We wouldn’t publish data and develop recommendations based on research using a scale that measures weight inaccurately, yet that’s exactly what still happens in nutrition research. A 2015 article hits the nail on the head about using NHANES data to form national dietary guidelines:
“Therefore, these protocols and the resultant data should not be used to inform national dietary guidelines or public health policy, and the continued funding of these methods constitutes an unscientific and major misuse of research resources” (4).
New Tools for Measuring Food Intake
In lieu of traditional food-frequency questionnaires and 24-hour diet recalls, nutrition research is slowly shifting toward newer technologies for measuring food intake, including the following:
- Thermodynamic models (12, 13)
- Remote swallowing sensing devices (14)
- Remote food photography for more accurate portion sizes and better memory (15)
- Personal electronic devices to easily enter food at any time
- Doubly labeled water to measure energy intake and urinary nitrogen to measure protein intake
There Is No One-Size-Fits-All Diet
If the average person tries to determine what to eat from nutrition research, he will come to the conclusion that most foods cause cancer!
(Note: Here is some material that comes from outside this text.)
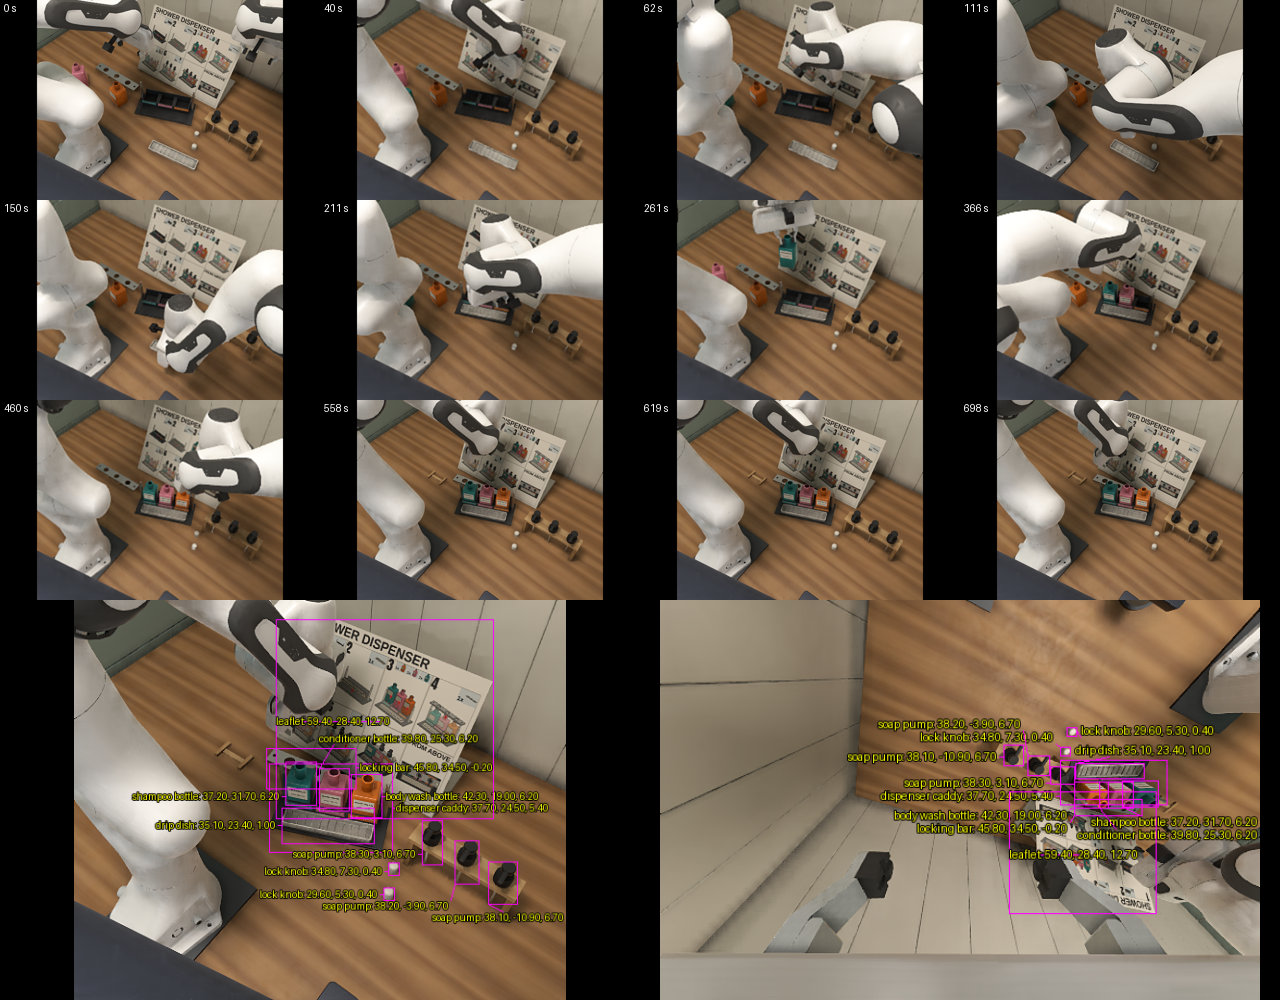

One interesting study looked at 50 common ingredients from random recipes and found that 80 percent were correlated with cancer risk in the literature (16).
In light of flawed nutrition research and conflicting studies published constantly, most patients don’t know what to eat. This is one reason why I view the Paleo diet as more of a template and work individually with patients—because there is no one-size-fits-all diet. Some patients cannot tolerate dairy; others do best on the GAPS diet; some patients need to monitor their cruciferous vegetable intake. My general recommendations include:
- Focus on quality, not quantity. Healthy hunter–gatherer civilizations have widely varying diets, in terms of individual components and macronutrient percentages. For instance, Kitavans consume over 60 percent of their daily energy as carbohydrates (17), while the Inuit consume almost 60 percent of their daily energy as fat (18).
- Abandon processed, packaged foods. Packed with refined sugars and rancid industrial seed oils, they are inflammation in a box.
- Support food practices that are sustainable and humane. CAFO meats and toxic pesticides are neither.